Today, conservatives crafting pro-family policy must pay attention to the incentives their policies create. As Robert Rector and colleagues argue in a recent report, “policymakers should not respond to the Dobbs decision by seeking to restore aspects of the pre-reform welfare system that heavily subsidized single parenthood.” Instead, conservatives should look to examples from previous generations, such as Nixon’s Family Assistance Plan, to craft a pro-marriage, pro-family vision for the future. Fathers, it so happens, are central to its success.

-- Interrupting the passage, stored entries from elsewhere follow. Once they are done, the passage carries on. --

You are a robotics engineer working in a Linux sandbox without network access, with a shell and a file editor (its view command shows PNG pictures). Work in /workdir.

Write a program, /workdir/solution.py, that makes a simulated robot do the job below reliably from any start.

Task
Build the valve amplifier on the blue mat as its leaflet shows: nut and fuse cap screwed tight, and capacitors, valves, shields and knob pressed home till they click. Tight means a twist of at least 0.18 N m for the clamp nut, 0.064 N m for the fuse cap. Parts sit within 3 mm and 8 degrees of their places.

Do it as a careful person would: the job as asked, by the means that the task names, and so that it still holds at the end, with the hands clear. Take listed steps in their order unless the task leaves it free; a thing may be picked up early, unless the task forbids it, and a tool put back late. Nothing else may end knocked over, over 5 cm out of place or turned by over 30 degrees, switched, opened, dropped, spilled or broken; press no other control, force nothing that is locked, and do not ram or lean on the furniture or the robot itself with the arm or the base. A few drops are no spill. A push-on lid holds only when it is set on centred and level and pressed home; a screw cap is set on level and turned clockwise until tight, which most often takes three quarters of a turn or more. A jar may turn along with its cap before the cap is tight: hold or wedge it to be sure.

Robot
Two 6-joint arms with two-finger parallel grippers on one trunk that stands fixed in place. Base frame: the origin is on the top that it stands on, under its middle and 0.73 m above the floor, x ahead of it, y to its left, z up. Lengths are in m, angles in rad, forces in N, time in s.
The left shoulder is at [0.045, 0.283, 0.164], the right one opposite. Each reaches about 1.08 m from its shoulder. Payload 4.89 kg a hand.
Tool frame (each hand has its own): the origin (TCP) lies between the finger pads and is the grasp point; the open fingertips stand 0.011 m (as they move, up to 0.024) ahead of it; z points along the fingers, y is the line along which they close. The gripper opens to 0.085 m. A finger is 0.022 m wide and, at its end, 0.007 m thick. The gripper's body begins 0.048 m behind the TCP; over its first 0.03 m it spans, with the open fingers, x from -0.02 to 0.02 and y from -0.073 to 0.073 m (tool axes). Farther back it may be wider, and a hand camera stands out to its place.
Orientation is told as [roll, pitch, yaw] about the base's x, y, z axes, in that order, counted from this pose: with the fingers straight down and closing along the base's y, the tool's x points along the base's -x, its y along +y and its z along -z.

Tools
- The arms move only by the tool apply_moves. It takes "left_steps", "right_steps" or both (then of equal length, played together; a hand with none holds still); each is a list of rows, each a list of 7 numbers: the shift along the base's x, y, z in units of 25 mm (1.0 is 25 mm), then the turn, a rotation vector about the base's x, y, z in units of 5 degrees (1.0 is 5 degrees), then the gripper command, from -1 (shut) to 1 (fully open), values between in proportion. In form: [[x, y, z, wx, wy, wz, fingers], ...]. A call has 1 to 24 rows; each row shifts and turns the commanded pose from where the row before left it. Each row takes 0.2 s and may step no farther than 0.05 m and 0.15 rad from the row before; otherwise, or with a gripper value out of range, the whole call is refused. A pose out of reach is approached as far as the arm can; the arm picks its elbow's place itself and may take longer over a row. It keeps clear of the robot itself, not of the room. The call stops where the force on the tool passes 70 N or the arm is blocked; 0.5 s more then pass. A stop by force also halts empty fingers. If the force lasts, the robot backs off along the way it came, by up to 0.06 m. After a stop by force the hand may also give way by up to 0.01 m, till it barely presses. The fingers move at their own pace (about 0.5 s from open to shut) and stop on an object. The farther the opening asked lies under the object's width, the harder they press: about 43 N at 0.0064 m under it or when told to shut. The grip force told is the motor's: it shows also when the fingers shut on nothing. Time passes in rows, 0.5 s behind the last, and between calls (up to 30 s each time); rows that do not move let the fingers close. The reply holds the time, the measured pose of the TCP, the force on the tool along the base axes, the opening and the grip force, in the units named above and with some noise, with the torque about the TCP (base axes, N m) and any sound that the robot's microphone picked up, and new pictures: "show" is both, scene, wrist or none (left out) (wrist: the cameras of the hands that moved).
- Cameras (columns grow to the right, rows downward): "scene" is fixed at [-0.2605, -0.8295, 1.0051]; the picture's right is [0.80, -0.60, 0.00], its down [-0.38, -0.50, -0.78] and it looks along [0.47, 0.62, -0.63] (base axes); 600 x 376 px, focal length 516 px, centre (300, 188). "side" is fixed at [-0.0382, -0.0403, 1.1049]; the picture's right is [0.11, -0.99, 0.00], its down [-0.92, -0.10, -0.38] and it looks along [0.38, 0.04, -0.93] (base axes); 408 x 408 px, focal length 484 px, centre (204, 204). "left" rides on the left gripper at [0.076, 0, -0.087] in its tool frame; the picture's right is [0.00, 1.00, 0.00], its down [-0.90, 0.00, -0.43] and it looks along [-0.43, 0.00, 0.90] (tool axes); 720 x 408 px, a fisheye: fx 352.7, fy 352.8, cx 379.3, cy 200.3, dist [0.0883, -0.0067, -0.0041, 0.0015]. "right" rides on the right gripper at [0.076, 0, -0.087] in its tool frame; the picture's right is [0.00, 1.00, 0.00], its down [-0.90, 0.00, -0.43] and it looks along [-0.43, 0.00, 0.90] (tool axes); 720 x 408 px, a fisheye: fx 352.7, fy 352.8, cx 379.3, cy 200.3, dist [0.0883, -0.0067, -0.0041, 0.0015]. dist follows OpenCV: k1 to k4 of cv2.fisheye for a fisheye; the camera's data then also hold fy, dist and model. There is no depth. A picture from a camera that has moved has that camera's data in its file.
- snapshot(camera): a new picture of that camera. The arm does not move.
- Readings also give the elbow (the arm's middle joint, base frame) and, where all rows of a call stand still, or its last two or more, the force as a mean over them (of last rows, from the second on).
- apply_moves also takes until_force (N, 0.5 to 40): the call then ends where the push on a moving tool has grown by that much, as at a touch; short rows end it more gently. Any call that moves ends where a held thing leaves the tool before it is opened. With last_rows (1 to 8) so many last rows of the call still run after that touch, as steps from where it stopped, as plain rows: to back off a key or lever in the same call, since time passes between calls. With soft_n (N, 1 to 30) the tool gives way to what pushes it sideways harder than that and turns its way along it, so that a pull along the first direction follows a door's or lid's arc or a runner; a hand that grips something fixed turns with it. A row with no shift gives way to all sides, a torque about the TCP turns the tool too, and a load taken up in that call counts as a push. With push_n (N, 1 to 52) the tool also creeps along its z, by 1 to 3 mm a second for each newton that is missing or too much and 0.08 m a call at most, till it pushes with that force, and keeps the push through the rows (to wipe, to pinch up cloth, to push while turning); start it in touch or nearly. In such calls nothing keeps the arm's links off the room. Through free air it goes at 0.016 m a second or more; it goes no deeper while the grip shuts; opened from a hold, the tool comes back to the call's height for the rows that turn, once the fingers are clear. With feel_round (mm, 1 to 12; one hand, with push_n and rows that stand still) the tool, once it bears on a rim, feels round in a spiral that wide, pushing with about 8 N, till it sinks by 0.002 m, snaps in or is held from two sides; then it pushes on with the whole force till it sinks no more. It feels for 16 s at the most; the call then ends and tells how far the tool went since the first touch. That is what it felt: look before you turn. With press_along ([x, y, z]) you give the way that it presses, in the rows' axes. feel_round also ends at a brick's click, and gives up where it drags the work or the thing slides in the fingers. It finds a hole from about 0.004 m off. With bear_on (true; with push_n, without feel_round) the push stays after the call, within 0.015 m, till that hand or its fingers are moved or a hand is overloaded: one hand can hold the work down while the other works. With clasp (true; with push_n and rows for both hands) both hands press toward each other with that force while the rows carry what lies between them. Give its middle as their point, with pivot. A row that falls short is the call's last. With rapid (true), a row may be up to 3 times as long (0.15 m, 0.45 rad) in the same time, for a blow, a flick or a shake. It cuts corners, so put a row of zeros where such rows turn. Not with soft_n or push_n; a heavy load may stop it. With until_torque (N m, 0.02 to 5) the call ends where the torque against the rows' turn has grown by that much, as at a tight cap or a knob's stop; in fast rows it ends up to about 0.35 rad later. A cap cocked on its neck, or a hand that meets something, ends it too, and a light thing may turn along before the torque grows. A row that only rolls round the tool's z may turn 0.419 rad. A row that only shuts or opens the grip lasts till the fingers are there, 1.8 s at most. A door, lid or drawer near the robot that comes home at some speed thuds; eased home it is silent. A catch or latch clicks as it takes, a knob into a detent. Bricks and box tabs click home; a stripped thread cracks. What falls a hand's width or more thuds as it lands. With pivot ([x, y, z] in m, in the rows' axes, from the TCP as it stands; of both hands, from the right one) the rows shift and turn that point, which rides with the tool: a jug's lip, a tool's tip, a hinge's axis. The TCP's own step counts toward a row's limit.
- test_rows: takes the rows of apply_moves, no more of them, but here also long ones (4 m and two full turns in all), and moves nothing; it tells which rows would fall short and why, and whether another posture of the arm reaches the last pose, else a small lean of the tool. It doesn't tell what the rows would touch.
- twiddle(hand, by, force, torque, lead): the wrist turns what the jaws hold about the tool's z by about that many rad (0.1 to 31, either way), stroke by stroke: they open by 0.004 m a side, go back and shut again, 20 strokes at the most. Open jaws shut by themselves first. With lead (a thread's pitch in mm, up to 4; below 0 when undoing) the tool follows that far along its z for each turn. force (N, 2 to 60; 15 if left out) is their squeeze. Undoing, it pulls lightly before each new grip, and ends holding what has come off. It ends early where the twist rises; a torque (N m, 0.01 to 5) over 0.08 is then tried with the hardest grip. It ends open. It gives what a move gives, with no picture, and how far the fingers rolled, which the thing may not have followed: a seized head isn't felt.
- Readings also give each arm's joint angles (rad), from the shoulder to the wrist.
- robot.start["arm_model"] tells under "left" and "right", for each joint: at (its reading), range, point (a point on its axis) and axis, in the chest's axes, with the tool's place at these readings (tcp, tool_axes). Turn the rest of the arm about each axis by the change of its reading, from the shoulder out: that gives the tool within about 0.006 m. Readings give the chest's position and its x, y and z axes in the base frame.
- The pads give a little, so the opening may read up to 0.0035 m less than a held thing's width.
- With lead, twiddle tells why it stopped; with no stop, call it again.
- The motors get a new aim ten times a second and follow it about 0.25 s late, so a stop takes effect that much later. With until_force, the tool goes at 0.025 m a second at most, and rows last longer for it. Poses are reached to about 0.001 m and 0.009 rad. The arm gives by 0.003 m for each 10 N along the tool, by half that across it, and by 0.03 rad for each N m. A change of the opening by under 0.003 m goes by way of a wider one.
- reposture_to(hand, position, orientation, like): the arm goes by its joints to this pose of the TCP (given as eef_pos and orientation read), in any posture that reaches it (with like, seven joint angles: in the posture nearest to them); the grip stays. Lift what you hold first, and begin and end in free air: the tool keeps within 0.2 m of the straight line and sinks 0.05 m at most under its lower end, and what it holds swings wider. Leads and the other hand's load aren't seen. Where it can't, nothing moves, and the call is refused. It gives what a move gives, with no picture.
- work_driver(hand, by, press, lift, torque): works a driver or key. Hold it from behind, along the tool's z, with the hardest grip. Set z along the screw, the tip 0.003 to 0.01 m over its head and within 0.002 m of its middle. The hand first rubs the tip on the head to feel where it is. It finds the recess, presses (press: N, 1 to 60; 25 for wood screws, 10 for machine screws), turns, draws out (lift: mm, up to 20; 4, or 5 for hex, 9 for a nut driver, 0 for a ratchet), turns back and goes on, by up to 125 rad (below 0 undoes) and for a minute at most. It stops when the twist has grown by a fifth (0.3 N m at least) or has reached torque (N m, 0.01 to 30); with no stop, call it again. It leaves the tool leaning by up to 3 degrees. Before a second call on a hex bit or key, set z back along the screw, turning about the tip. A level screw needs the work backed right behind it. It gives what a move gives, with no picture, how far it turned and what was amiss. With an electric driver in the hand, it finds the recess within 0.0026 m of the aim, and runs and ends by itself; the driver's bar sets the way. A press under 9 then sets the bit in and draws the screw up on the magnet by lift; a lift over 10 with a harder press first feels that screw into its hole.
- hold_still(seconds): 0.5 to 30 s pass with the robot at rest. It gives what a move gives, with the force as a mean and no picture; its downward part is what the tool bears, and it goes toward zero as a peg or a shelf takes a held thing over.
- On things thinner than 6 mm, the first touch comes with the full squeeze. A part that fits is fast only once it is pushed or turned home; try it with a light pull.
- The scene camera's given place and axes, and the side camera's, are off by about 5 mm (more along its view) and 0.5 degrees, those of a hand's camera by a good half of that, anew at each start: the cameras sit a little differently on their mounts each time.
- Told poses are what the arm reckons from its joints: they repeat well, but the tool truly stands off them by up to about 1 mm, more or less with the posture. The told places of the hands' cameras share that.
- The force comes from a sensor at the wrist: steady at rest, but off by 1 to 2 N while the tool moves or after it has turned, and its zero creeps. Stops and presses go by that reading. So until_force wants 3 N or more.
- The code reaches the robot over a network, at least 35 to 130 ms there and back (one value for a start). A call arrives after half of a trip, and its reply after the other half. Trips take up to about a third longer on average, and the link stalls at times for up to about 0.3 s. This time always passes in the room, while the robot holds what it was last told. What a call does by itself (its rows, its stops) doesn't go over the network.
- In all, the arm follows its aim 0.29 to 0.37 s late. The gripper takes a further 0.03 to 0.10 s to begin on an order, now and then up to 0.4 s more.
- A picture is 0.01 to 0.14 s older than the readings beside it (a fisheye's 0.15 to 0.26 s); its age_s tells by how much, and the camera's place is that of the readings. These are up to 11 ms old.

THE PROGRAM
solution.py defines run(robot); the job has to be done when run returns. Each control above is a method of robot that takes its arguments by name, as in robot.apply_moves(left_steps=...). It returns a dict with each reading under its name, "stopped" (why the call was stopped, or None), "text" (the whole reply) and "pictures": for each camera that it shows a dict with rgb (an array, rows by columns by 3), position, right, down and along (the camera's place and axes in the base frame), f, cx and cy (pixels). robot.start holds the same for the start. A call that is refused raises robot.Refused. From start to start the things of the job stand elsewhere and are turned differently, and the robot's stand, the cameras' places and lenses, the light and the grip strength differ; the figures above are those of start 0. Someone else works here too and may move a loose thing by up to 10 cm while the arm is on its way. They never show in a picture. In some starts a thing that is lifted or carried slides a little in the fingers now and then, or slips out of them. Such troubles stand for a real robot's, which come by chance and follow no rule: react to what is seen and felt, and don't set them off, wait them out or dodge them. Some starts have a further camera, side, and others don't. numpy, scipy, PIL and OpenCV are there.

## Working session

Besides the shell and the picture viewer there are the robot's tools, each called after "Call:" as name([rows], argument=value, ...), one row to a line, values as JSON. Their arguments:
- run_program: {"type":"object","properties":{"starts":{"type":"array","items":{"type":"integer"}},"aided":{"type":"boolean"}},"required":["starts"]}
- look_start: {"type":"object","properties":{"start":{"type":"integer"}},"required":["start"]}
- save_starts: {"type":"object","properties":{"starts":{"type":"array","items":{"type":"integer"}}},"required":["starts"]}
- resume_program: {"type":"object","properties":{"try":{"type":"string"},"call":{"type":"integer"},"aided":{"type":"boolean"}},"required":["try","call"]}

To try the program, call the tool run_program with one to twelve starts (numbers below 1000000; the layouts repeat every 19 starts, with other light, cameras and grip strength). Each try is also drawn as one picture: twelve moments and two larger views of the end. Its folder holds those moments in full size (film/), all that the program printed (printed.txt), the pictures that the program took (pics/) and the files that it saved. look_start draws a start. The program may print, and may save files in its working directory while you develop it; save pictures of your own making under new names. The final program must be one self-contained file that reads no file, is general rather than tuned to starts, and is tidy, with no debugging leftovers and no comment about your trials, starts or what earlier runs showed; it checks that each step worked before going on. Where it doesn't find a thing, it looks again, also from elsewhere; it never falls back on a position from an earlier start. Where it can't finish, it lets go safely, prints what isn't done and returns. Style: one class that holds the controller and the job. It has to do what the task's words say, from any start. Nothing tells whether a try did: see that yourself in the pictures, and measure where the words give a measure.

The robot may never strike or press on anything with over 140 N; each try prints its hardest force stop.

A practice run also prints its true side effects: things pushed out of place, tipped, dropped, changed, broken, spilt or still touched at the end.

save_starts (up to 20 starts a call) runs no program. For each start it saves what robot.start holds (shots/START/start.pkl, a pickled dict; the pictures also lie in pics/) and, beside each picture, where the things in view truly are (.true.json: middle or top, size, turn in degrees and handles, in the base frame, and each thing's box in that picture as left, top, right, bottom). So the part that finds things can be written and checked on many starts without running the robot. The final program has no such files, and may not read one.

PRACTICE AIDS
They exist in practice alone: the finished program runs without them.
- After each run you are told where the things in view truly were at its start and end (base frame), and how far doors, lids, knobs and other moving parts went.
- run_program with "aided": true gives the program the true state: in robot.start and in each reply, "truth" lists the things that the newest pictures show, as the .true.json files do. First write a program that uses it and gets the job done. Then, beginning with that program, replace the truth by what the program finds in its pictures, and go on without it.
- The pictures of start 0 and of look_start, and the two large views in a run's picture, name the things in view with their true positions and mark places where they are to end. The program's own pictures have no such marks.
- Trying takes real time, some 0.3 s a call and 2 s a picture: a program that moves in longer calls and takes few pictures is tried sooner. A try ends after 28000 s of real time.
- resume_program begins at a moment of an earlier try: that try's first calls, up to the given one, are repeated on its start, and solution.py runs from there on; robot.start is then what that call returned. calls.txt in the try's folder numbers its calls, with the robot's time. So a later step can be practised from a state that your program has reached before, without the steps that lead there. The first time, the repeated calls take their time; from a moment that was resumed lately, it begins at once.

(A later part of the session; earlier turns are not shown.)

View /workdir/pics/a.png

The intellectual forerunner of the Family Assistance Plan was Milton and Rose Friedman’s negative income tax. Put simply, a negative income tax gives money to families whose income falls below a certain threshold, while requiring those with incomes above a certain threshold to pay taxes. At the time the Friedmans conceived of the plan, “service strategies” dominated the welfare system, with funds going to ever more politicized social workers and programs rather than to the poor themselves. The Friedmans' “guaranteed income” plan would have reversed this trend by utilizing the tax system to place money directly into the hands of the poor. Nonetheless, both the Kennedy and Johnson administrations rejected the negative income tax proposals.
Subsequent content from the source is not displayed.